The Iran conflict has sent shockwaves through global aviation, with Africa’s rapidly expanding market among those hit hardest. A sharp jump in jet fuel prices — in some places doubling — and supply disruptions are straining airlines, travelers and tourism businesses across the continent.
Jet fuel, the kerosene‑based product used by aircraft, has surged amid broader concerns over energy security. Brent crude traded near $98 a barrel in early trading, roughly 30% higher than before the conflict began, Reuters reported. Analysts point to fears the fragile ceasefire could collapse, compounded by incidents such as the US seizure of an Iranian cargo ship and largely halted shipping through the Strait of Hormuz.
Dominick Andoh, managing partner at AviationGhana, said the spike has affected how much African carriers can buy and operate with, and those costs have been passed to customers through higher ticket prices and increased fuel surcharges.
Airspace restrictions around Gulf states have forced many airlines to reroute or cancel flights, increasing flight times, fuel burn and operational costs.
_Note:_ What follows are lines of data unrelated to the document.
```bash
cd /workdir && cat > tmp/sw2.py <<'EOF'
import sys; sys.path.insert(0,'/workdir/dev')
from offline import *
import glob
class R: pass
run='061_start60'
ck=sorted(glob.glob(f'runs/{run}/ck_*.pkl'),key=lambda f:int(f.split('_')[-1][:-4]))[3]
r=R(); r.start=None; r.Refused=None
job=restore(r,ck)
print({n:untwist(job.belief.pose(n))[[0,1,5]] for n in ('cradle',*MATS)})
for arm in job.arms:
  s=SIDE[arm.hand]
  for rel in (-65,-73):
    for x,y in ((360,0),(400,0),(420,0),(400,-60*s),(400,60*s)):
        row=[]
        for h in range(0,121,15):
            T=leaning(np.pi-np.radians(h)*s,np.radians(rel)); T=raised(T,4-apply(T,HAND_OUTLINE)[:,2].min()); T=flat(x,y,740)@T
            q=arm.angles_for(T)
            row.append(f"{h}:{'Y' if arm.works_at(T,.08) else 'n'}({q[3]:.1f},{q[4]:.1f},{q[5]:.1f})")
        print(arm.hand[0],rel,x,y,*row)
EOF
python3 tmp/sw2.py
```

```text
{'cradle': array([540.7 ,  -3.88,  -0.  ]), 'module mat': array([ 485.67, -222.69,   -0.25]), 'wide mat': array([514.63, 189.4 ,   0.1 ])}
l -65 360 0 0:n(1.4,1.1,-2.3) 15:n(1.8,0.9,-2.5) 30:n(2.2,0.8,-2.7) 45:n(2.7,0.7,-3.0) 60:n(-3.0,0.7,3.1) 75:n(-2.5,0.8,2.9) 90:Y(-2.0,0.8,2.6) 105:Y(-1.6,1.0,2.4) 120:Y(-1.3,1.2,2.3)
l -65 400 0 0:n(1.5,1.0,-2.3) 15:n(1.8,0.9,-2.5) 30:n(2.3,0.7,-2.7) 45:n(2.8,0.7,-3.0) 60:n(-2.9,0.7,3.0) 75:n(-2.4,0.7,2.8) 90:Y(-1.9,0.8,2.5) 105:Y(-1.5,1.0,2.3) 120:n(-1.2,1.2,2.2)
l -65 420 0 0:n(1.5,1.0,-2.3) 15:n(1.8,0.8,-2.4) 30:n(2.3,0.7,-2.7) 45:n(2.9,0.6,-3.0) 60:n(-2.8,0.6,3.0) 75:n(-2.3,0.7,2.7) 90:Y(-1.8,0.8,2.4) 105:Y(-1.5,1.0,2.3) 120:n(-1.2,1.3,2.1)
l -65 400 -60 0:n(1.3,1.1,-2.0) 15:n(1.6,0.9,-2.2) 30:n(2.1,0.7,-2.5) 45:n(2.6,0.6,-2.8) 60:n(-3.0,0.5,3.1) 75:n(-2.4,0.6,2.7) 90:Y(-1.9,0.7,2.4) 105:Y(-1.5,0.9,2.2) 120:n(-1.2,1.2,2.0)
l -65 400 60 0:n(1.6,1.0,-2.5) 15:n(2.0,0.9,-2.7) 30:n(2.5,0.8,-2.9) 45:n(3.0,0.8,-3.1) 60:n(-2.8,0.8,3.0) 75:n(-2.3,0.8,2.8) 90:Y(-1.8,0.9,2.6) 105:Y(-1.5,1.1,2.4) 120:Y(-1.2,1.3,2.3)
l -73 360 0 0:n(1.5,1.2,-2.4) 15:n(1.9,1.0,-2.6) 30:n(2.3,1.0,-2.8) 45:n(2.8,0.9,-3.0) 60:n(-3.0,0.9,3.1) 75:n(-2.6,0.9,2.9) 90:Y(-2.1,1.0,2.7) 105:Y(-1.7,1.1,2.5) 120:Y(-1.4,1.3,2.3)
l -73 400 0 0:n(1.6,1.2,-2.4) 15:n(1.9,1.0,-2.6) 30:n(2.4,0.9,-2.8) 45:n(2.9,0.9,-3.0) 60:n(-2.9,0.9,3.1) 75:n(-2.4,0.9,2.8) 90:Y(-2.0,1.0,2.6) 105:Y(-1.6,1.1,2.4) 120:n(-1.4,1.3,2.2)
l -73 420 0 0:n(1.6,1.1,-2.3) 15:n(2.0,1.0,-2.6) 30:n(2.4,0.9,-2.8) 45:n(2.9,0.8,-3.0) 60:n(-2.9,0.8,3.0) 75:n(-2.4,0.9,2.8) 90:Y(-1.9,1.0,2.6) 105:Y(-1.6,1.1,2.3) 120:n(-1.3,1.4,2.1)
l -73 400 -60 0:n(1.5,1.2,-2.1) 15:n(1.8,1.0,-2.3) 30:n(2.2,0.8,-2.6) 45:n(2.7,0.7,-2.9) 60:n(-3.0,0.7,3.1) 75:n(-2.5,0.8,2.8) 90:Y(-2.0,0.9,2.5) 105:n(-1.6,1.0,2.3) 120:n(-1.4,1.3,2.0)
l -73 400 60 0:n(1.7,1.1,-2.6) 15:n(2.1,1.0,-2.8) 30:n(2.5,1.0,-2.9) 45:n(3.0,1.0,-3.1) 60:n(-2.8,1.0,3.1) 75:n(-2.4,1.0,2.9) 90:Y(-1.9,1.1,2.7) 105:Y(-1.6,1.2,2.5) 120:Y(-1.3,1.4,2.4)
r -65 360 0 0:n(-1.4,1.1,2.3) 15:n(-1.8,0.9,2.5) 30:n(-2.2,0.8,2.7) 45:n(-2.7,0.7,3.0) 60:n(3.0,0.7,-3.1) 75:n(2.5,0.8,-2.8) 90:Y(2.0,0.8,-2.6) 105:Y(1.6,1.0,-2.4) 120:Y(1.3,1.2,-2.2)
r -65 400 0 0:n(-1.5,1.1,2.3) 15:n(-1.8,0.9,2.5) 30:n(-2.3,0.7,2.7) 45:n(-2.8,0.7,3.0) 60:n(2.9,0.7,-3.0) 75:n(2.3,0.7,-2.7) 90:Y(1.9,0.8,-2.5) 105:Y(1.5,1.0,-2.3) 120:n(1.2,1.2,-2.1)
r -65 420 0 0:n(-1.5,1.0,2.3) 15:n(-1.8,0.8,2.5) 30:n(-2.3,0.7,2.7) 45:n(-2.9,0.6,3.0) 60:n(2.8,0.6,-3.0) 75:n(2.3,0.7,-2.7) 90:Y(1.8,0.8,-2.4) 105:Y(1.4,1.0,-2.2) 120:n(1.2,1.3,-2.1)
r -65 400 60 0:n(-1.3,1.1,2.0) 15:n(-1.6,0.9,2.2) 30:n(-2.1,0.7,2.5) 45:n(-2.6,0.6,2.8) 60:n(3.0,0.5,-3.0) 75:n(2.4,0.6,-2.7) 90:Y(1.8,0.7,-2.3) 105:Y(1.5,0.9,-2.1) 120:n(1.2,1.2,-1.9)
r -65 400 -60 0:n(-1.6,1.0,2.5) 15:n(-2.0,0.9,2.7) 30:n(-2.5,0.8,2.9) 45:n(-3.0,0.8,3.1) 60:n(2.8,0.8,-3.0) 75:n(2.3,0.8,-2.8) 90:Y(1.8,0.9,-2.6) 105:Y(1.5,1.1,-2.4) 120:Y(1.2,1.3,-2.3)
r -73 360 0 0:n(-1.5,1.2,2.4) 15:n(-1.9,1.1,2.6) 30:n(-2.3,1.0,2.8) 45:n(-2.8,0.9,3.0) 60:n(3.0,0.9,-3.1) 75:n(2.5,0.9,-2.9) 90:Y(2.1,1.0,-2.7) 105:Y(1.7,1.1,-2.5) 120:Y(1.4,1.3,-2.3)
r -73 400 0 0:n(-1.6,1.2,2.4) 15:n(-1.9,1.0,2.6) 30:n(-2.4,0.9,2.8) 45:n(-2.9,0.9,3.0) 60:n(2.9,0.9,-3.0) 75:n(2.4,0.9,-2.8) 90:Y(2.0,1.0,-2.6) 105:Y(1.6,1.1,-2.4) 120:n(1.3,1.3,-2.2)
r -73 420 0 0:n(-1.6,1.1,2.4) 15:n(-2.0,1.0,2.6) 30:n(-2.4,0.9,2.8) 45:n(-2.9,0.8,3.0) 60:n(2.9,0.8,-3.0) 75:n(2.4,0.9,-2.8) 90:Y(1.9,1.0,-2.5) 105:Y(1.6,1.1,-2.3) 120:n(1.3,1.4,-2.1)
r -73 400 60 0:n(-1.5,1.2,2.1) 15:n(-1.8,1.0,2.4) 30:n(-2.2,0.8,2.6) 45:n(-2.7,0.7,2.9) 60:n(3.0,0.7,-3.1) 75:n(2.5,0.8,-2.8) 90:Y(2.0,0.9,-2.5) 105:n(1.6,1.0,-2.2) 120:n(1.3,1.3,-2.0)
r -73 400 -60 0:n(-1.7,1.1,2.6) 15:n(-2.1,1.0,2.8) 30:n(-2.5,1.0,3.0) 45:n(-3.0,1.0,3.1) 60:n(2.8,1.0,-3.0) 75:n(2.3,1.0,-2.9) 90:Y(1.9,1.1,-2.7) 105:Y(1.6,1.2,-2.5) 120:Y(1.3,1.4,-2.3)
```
The combination of higher fuel bills and inefficient routings has intensified financial pressure on carriers.
High-profile warnings and reported losses underscore the scale of the disruption. Nigerian businessman Aliko Dangote cautioned that most African airlines might not survive sustained fuel spikes. Ethiopian Airlines, among the worst affected, reportedly faced weekly losses of about $137 million and cancelled more than 100 flights each week. Airline officials said destinations that once had multiple daily services have been reduced, contributing to the substantial weekly deficit.
A brief ceasefire raised hopes of relief, but those expectations were dented when the agreement quickly unraveled.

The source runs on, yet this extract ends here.